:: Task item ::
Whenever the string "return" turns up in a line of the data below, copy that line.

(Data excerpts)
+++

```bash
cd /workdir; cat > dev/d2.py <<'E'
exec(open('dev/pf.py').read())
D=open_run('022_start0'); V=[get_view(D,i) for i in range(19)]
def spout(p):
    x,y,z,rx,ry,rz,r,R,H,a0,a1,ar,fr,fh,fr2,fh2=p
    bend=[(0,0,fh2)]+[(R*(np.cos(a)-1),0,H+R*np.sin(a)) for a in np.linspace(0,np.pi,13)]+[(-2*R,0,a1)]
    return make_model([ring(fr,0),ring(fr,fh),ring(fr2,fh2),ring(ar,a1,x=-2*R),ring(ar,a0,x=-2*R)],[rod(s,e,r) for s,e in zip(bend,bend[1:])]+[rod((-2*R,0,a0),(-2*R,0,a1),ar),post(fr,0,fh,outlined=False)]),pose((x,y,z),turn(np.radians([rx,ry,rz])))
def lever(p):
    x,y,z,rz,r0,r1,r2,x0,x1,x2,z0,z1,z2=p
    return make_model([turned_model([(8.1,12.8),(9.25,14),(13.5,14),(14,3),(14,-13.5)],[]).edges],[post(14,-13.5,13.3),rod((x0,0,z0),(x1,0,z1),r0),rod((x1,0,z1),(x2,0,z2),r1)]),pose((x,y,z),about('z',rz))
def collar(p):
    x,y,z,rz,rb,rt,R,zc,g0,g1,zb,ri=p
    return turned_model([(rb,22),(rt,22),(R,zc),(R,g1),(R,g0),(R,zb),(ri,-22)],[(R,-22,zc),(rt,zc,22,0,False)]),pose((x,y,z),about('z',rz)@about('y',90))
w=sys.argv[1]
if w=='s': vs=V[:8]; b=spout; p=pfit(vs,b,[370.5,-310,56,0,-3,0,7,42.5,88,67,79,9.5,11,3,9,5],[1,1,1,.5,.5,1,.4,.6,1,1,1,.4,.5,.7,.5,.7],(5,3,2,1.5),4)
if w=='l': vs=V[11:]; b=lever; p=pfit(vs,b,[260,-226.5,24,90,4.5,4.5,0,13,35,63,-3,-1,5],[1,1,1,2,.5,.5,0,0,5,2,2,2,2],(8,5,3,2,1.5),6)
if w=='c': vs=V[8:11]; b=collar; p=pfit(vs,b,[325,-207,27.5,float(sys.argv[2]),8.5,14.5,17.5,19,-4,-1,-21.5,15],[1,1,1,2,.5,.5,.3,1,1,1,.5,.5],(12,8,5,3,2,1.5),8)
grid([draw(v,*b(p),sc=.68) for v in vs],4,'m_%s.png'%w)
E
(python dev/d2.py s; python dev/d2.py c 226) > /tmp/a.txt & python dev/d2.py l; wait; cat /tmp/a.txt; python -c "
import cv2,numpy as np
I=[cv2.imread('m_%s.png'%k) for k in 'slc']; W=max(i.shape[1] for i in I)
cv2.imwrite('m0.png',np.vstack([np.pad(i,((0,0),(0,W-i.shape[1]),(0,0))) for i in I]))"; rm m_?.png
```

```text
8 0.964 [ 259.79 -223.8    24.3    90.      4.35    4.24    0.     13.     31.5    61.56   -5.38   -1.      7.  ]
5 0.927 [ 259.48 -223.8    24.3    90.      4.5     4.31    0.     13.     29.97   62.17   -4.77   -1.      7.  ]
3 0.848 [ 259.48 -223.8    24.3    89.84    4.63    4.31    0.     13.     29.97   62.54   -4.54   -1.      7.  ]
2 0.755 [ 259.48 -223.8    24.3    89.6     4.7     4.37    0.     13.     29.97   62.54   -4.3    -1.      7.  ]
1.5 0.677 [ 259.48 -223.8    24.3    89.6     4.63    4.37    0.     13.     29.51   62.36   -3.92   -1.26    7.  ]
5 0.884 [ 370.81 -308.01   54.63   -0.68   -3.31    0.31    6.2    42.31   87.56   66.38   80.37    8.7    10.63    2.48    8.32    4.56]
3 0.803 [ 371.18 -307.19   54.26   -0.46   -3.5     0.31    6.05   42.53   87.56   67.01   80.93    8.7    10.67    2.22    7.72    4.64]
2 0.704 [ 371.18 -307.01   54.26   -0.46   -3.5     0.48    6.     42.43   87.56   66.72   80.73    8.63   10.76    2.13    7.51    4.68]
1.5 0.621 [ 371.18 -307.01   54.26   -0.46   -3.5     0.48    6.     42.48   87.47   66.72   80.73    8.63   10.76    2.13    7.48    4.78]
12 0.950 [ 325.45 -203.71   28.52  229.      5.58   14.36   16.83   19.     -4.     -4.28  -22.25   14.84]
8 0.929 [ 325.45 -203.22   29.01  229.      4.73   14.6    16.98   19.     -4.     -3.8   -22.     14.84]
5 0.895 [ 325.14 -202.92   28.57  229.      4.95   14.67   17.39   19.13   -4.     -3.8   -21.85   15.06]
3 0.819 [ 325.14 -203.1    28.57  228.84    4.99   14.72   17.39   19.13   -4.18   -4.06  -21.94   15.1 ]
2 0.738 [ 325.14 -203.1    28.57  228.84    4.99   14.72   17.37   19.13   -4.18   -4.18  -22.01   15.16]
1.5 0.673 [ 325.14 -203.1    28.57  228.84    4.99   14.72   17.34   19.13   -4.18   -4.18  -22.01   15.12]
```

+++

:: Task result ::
    return make_model([ring(fr,0),ring(fr,fh),ring(fr2,fh2),ring(ar,a1,x=-2*R),ring(ar,a0,x=-2*R)],[rod(s,e,r) for s,e in zip(bend,bend[1:])]+[rod((-2*R,0,a0),(-2*R,0,a1),ar),post(fr,0,fh,outlined=False)]),pose((x,y,z),turn(np.radians([rx,ry,rz])))
    return make_model([turned_model([(8.1,12.8),(9.25,14),(13.5,14),(14,3),(14,-13.5)],[]).edges],[post(14,-13.5,13.3),rod((x0,0,z0),(x1,0,z1),r0),rod((x1,0,z1),(x2,0,z2),r1)]),pose((x,y,z),about('z',rz))
    return turned_model([(rb,22),(rt,22),(R,zc),(R,g1),(R,g0),(R,zb),(ri,-22)],[(R,-22,zc),(rt,zc,22,0,False)]),pose((x,y,z),about('z',rz)@about('y',90))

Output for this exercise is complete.